I know enough to know that two worse days are coming. I expect those within a year. By the end of it all, I'm certain 2006 will have been by far and away not only the worst year of my life, but worse than any I had dared imagine.


All I can do now is throw up my hands and wonder what's next. Everything can always get worse, and I expect just that - the only question is in what dimension.

Wednesday, May 24, 2006

Arrogant

I remember when I was a snot-nosed kid fresh into college, feeling like a seasoned veteran of life. I remember speaking with a girl in her mid twenties about how much it stinks being single, and I was essentially told that I had no idea what I was talking about. I tried to justify it with my long years of experience, something she more than matched.
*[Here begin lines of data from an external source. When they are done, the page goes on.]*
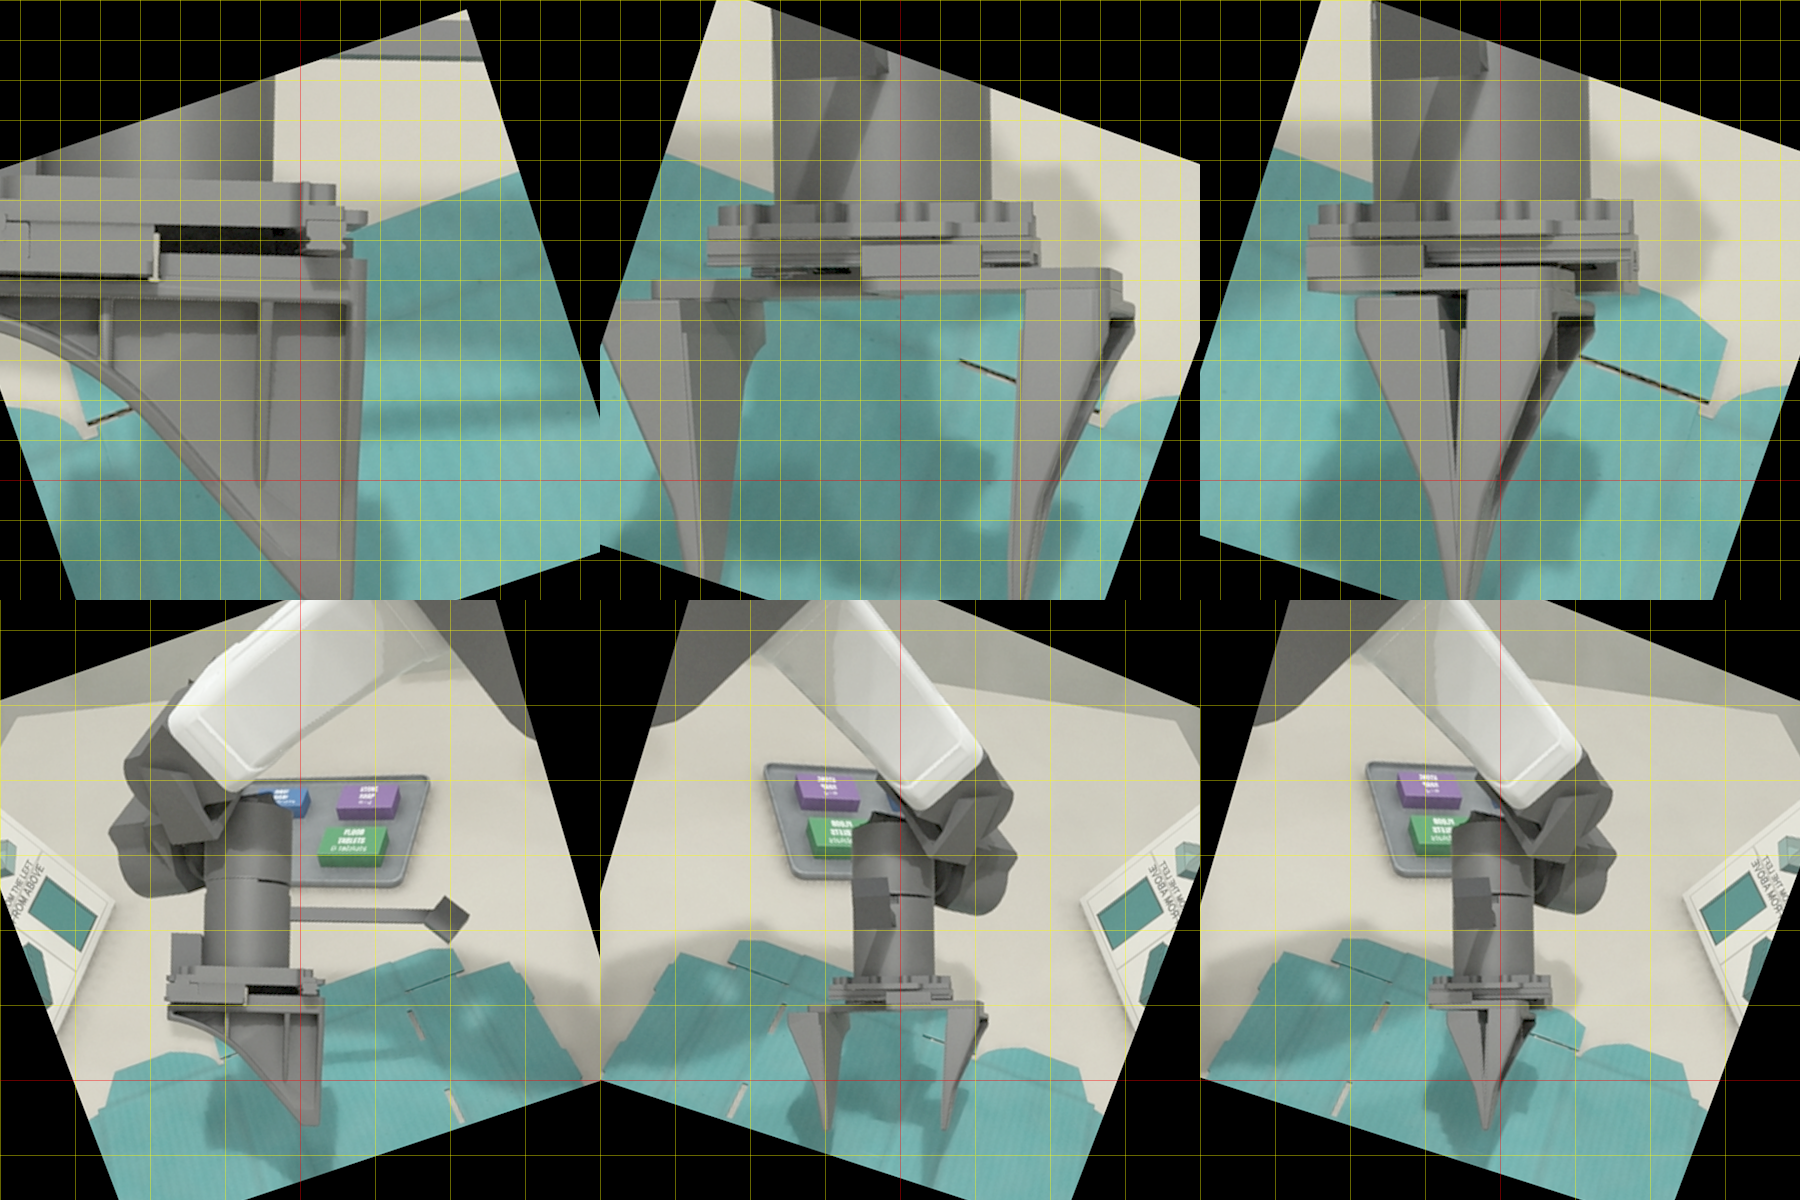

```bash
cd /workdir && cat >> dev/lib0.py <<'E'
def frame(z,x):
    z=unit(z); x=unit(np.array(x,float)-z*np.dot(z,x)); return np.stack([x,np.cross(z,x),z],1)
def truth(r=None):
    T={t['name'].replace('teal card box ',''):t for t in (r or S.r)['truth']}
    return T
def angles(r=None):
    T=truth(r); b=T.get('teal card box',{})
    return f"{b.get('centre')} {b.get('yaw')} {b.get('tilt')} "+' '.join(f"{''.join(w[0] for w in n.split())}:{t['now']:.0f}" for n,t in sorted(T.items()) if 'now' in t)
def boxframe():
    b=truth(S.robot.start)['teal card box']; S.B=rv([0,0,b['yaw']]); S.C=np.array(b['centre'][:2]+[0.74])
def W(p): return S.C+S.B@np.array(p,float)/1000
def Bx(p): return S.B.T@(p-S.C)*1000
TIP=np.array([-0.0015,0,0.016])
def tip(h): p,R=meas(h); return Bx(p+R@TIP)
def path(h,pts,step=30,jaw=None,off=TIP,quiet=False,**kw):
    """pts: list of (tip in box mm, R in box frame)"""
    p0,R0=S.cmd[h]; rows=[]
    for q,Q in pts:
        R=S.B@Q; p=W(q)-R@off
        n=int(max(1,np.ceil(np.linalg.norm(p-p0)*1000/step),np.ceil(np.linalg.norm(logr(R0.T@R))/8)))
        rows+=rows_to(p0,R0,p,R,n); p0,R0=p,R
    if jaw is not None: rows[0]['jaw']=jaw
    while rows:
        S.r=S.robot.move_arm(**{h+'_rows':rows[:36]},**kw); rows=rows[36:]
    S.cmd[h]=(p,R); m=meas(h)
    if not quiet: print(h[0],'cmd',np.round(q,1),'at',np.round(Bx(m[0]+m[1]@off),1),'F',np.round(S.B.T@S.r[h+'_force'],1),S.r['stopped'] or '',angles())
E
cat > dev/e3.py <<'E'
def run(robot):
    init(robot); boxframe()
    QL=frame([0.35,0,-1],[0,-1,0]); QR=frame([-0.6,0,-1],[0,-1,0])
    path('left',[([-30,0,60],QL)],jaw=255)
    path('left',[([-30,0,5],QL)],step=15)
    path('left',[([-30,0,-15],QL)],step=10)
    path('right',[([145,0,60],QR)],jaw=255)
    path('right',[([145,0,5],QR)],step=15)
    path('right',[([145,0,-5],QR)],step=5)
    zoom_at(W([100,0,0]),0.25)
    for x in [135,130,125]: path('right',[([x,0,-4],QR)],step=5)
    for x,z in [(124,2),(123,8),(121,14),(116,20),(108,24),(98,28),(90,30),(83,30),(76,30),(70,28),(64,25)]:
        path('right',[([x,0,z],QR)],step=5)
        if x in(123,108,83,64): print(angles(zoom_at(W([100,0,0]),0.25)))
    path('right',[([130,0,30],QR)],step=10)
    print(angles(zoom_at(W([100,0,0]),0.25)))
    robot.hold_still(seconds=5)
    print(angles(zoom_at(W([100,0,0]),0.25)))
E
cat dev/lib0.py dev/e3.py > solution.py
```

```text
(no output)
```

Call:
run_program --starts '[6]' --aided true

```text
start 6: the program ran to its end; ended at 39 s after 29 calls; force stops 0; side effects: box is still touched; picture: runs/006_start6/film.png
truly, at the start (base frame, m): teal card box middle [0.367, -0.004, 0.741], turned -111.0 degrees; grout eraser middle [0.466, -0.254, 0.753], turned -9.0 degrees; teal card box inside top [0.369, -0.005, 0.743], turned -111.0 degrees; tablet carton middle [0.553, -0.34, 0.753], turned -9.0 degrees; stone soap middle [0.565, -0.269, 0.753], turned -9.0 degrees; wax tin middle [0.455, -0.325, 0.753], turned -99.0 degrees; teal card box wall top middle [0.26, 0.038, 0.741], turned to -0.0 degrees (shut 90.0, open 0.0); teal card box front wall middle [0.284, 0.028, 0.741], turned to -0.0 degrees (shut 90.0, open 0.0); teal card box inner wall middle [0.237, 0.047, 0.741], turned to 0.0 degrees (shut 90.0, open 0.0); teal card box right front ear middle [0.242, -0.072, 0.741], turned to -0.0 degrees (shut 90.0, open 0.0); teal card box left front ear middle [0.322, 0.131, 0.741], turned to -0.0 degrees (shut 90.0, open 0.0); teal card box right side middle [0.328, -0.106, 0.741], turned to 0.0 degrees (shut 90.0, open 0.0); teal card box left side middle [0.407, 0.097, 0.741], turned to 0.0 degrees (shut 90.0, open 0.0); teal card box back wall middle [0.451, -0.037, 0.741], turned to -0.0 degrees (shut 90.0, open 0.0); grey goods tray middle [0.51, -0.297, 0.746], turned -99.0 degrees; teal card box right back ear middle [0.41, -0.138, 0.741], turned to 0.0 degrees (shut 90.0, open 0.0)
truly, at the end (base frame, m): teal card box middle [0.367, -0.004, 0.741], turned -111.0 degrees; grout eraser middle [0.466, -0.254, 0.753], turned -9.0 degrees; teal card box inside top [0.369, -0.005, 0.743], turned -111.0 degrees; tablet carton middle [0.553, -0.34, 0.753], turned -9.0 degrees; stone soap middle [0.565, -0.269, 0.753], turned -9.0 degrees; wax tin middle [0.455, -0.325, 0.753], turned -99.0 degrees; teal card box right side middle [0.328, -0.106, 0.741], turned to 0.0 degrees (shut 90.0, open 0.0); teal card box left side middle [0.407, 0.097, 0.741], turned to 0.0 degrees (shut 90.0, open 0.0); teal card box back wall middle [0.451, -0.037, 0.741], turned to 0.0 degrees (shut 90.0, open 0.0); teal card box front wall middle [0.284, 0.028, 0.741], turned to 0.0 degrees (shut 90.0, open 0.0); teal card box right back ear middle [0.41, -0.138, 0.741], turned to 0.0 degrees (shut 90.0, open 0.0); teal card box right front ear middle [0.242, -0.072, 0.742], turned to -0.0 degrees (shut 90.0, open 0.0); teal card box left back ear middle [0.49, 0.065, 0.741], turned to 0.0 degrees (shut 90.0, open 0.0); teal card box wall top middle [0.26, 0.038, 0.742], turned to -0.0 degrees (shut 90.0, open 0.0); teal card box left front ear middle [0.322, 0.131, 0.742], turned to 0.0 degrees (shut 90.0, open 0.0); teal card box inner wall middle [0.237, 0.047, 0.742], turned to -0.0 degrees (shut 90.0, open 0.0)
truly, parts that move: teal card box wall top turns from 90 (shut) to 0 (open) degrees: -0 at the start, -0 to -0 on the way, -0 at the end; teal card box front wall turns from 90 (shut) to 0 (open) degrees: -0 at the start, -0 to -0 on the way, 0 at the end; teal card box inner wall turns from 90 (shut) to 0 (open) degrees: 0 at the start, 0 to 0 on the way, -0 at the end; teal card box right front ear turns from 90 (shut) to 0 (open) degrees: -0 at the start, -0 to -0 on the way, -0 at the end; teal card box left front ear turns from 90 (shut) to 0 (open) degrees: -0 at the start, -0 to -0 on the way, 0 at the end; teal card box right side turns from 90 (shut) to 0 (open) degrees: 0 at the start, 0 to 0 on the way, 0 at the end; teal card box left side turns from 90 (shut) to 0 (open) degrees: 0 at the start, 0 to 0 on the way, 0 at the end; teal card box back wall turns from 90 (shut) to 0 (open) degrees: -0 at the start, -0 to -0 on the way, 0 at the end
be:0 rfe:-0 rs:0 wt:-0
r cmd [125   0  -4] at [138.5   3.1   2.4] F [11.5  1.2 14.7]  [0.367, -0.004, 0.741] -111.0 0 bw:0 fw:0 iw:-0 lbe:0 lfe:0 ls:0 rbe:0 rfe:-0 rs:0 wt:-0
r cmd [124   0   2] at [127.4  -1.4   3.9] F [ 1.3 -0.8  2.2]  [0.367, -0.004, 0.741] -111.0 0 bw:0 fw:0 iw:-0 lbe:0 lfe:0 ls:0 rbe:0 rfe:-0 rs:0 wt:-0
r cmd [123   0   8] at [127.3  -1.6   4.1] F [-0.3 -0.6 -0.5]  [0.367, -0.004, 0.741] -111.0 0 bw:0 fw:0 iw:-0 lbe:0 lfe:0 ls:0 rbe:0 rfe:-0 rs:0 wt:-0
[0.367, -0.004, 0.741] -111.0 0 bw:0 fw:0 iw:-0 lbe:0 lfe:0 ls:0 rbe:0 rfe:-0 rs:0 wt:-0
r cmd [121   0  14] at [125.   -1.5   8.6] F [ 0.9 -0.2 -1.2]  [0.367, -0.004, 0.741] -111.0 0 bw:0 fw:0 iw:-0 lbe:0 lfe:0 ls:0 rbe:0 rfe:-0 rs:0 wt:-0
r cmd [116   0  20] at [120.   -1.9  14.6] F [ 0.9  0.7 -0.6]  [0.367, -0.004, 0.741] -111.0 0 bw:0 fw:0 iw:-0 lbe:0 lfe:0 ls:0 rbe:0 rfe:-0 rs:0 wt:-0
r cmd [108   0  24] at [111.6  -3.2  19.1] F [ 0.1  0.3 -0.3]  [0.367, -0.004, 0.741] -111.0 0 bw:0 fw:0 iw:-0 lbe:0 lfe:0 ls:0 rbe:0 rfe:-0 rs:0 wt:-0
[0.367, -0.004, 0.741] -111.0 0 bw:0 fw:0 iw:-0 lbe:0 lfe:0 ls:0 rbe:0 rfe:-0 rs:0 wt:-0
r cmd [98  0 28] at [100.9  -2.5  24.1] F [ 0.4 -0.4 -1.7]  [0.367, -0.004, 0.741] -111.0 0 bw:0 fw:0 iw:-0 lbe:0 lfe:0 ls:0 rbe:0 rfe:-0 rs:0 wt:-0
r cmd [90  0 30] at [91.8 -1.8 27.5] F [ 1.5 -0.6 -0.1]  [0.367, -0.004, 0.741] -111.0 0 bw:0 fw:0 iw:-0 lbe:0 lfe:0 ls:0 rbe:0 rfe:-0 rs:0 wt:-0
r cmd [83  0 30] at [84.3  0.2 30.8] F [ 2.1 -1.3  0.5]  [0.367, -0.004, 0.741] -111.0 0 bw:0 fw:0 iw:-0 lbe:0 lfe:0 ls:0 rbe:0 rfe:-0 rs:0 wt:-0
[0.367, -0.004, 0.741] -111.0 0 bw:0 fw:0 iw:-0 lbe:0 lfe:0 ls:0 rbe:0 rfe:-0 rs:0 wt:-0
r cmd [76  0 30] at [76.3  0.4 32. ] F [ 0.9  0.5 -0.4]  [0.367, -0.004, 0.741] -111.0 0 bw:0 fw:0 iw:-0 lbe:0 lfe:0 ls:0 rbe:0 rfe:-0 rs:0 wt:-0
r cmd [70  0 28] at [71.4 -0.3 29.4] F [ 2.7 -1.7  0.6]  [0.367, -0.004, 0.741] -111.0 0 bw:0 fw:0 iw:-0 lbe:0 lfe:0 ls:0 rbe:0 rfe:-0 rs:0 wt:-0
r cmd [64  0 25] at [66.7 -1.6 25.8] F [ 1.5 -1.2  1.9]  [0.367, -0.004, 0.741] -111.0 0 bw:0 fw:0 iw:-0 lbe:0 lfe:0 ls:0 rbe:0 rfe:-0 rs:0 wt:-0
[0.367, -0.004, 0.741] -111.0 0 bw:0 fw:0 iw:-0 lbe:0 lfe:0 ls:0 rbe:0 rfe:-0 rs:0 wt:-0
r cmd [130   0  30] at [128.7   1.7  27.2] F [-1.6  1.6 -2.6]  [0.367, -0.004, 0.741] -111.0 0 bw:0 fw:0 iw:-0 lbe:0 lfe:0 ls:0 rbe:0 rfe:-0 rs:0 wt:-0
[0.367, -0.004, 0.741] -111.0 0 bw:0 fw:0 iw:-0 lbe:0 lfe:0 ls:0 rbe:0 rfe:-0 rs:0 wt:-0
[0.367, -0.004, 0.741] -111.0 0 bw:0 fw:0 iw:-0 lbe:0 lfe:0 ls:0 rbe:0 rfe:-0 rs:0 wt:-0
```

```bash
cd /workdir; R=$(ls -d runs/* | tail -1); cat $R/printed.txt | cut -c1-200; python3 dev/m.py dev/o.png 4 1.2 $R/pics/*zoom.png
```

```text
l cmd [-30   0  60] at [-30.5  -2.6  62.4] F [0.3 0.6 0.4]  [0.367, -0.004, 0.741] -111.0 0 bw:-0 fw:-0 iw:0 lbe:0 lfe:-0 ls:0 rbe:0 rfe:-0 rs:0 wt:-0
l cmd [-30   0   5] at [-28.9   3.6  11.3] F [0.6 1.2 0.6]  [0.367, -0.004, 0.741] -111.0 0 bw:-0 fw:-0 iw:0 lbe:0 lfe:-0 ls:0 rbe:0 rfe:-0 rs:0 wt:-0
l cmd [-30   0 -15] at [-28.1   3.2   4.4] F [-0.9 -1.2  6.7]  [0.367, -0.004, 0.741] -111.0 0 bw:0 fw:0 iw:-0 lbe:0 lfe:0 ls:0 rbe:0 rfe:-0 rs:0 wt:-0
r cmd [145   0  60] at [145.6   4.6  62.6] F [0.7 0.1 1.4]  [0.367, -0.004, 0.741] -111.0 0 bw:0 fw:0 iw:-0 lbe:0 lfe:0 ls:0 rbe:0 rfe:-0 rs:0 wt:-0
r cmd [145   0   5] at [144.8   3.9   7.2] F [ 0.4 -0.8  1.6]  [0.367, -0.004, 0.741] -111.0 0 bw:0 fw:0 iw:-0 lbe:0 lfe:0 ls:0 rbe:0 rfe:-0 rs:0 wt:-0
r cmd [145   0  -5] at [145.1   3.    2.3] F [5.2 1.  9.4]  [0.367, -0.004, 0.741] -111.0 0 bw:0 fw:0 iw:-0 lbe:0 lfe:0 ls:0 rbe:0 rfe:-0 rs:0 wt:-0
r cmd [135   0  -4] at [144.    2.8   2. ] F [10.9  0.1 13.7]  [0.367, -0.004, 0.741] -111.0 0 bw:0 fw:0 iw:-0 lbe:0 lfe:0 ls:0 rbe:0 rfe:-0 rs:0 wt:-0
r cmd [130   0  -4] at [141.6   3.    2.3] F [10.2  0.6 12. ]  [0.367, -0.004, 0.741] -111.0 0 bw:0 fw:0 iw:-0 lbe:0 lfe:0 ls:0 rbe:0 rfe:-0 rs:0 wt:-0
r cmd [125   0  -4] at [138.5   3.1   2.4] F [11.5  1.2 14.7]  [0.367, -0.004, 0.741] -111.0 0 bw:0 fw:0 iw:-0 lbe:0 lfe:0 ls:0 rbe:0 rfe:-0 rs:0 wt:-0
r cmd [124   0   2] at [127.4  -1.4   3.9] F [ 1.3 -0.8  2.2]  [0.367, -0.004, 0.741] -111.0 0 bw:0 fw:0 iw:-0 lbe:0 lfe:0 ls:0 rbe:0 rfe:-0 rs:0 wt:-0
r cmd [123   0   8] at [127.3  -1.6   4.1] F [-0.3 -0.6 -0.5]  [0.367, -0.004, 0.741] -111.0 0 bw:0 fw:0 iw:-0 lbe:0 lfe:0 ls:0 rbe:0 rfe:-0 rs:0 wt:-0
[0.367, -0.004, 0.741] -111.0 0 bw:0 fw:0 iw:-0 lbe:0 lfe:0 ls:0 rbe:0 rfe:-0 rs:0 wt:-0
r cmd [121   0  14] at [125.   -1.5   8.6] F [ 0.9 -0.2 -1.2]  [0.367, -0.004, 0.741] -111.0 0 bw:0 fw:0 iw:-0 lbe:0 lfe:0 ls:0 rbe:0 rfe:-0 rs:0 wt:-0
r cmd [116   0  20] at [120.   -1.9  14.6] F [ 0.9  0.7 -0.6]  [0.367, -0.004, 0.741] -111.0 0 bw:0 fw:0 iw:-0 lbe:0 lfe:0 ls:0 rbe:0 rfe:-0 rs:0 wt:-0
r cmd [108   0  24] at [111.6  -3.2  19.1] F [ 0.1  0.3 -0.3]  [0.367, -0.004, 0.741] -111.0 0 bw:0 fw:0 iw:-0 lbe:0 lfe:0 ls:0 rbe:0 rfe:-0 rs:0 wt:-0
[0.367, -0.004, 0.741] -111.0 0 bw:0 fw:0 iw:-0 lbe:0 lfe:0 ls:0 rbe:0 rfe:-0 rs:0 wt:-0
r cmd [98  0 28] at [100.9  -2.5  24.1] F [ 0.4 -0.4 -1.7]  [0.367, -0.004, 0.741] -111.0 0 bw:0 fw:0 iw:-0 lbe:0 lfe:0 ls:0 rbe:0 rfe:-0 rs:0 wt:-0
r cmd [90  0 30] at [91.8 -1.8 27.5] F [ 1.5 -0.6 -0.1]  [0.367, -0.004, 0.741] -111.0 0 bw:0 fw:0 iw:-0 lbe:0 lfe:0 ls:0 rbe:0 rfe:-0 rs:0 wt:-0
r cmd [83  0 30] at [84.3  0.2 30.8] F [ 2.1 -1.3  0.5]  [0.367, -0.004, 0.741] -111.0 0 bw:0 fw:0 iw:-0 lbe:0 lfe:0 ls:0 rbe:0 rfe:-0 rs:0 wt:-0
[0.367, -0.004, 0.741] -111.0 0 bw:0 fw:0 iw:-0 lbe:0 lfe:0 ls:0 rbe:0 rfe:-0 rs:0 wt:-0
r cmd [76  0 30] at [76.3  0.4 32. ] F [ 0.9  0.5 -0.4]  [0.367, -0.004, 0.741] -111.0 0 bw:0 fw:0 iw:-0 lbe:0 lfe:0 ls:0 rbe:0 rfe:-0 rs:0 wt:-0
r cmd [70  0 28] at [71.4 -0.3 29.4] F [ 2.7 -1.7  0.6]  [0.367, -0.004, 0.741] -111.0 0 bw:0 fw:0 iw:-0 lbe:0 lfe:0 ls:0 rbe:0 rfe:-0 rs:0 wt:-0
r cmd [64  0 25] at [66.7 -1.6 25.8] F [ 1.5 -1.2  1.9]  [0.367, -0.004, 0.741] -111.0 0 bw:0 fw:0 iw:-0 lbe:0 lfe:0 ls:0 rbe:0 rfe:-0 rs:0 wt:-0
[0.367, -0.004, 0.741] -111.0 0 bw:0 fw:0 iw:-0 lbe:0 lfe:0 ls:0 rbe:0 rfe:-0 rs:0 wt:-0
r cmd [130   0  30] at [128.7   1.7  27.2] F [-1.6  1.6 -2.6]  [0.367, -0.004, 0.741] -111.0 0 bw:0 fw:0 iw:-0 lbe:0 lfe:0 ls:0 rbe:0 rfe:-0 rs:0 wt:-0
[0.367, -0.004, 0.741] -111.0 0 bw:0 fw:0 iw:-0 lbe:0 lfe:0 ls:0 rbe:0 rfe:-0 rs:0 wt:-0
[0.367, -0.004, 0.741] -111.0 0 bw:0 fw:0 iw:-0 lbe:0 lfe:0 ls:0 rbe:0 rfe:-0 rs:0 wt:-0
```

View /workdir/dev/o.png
Looking back, I can say wholeheartedly that she was right. It takes on a new flavor as people who were just starting kindergarten when you entered middle school are getting married and you're still single.

But it makes me wonder how many things I have yet to learn. I have been called a pretty smart guy, by those who presumably don't know me as well as they think. But all I know is how very little I see. It is hard for me to keep that perspective in dealing with God.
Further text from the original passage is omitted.